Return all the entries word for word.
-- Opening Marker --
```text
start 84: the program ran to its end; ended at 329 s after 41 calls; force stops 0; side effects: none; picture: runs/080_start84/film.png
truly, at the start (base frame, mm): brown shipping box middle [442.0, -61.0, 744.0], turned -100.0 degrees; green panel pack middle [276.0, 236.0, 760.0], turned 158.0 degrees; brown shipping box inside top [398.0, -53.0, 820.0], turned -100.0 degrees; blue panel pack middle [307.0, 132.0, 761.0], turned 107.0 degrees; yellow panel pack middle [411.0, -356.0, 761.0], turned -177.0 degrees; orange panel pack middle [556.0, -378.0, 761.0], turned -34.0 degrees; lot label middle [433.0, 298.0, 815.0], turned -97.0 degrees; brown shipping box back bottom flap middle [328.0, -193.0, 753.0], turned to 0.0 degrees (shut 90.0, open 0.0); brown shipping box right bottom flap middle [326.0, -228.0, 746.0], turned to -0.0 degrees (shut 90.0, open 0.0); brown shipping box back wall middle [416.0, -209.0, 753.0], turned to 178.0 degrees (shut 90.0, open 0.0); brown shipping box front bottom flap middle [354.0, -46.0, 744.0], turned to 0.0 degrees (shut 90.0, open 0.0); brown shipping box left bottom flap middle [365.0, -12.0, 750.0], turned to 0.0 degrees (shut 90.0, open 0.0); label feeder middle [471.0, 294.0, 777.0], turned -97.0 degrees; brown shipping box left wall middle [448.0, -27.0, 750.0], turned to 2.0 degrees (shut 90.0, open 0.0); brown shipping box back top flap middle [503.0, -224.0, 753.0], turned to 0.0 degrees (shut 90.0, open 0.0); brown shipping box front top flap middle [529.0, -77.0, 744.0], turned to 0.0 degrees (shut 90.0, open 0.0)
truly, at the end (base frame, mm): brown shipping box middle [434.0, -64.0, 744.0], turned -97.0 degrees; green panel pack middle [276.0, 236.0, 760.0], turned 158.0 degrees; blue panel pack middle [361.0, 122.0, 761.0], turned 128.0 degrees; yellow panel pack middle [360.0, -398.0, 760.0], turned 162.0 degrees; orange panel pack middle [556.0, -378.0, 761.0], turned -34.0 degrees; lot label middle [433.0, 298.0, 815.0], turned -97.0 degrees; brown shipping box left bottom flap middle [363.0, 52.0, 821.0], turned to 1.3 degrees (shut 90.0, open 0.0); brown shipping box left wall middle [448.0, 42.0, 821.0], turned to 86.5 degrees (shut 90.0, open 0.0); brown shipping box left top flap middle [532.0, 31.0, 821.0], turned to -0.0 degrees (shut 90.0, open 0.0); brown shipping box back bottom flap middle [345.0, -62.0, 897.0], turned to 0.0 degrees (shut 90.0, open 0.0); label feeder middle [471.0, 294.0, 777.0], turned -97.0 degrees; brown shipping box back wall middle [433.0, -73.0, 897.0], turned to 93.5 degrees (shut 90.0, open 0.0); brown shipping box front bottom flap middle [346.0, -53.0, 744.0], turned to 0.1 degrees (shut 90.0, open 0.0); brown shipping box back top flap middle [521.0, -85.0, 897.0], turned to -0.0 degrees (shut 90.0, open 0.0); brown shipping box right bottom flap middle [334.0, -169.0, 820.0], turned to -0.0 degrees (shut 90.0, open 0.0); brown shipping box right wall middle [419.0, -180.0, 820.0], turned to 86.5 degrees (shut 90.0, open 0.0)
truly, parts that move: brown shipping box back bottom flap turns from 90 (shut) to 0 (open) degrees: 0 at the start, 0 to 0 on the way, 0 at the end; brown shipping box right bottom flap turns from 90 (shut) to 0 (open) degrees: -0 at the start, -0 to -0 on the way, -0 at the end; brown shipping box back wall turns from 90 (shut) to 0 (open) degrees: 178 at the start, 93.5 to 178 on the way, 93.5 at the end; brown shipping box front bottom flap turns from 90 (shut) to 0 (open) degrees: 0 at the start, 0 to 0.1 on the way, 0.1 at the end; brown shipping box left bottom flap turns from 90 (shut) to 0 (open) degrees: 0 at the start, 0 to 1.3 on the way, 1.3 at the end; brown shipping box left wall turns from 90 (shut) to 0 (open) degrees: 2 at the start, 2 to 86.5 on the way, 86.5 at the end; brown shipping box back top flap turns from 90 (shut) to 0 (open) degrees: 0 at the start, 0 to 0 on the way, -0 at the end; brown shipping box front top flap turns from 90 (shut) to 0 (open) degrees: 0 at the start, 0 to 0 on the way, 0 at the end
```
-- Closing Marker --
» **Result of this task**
```text
start 84: the program ran to its end; ended at 329 s after 41 calls; force stops 0; side effects: none; picture: runs/080_start84/film.png
truly, at the start (base frame, mm): brown shipping box middle [442.0, -61.0, 744.0], turned -100.0 degrees; green panel pack middle [276.0, 236.0, 760.0], turned 158.0 degrees; brown shipping box inside top [398.0, -53.0, 820.0], turned -100.0 degrees; blue panel pack middle [307.0, 132.0, 761.0], turned 107.0 degrees; yellow panel pack middle [411.0, -356.0, 761.0], turned -177.0 degrees; orange panel pack middle [556.0, -378.0, 761.0], turned -34.0 degrees; lot label middle [433.0, 298.0, 815.0], turned -97.0 degrees; brown shipping box back bottom flap middle [328.0, -193.0, 753.0], turned to 0.0 degrees (shut 90.0, open 0.0); brown shipping box right bottom flap middle [326.0, -228.0, 746.0], turned to -0.0 degrees (shut 90.0, open 0.0); brown shipping box back wall middle [416.0, -209.0, 753.0], turned to 178.0 degrees (shut 90.0, open 0.0); brown shipping box front bottom flap middle [354.0, -46.0, 744.0], turned to 0.0 degrees (shut 90.0, open 0.0); brown shipping box left bottom flap middle [365.0, -12.0, 750.0], turned to 0.0 degrees (shut 90.0, open 0.0); label feeder middle [471.0, 294.0, 777.0], turned -97.0 degrees; brown shipping box left wall middle [448.0, -27.0, 750.0], turned to 2.0 degrees (shut 90.0, open 0.0); brown shipping box back top flap middle [503.0, -224.0, 753.0], turned to 0.0 degrees (shut 90.0, open 0.0); brown shipping box front top flap middle [529.0, -77.0, 744.0], turned to 0.0 degrees (shut 90.0, open 0.0)
truly, at the end (base frame, mm): brown shipping box middle [434.0, -64.0, 744.0], turned -97.0 degrees; green panel pack middle [276.0, 236.0, 760.0], turned 158.0 degrees; blue panel pack middle [361.0, 122.0, 761.0], turned 128.0 degrees; yellow panel pack middle [360.0, -398.0, 760.0], turned 162.0 degrees; orange panel pack middle [556.0, -378.0, 761.0], turned -34.0 degrees; lot label middle [433.0, 298.0, 815.0], turned -97.0 degrees; brown shipping box left bottom flap middle [363.0, 52.0, 821.0], turned to 1.3 degrees (shut 90.0, open 0.0); brown shipping box left wall middle [448.0, 42.0, 821.0], turned to 86.5 degrees (shut 90.0, open 0.0); brown shipping box left top flap middle [532.0, 31.0, 821.0], turned to -0.0 degrees (shut 90.0, open 0.0); brown shipping box back bottom flap middle [345.0, -62.0, 897.0], turned to 0.0 degrees (shut 90.0, open 0.0); label feeder middle [471.0, 294.0, 777.0], turned -97.0 degrees; brown shipping box back wall middle [433.0, -73.0, 897.0], turned to 93.5 degrees (shut 90.0, open 0.0); brown shipping box front bottom flap middle [346.0, -53.0, 744.0], turned to 0.1 degrees (shut 90.0, open 0.0); brown shipping box back top flap middle [521.0, -85.0, 897.0], turned to -0.0 degrees (shut 90.0, open 0.0); brown shipping box right bottom flap middle [334.0, -169.0, 820.0], turned to -0.0 degrees (shut 90.0, open 0.0); brown shipping box right wall middle [419.0, -180.0, 820.0], turned to 86.5 degrees (shut 90.0, open 0.0)
truly, parts that move: brown shipping box back bottom flap turns from 90 (shut) to 0 (open) degrees: 0 at the start, 0 to 0 on the way, 0 at the end; brown shipping box right bottom flap turns from 90 (shut) to 0 (open) degrees: -0 at the start, -0 to -0 on the way, -0 at the end; brown shipping box back wall turns from 90 (shut) to 0 (open) degrees: 178 at the start, 93.5 to 178 on the way, 93.5 at the end; brown shipping box front bottom flap turns from 90 (shut) to 0 (open) degrees: 0 at the start, 0 to 0.1 on the way, 0.1 at the end; brown shipping box left bottom flap turns from 90 (shut) to 0 (open) degrees: 0 at the start, 0 to 1.3 on the way, 1.3 at the end; brown shipping box left wall turns from 90 (shut) to 0 (open) degrees: 2 at the start, 2 to 86.5 on the way, 86.5 at the end; brown shipping box back top flap turns from 90 (shut) to 0 (open) degrees: 0 at the start, 0 to 0 on the way, -0 at the end; brown shipping box front top flap turns from 90 (shut) to 0 (open) degrees: 0 at the start, 0 to 0 on the way, 0 at the end
```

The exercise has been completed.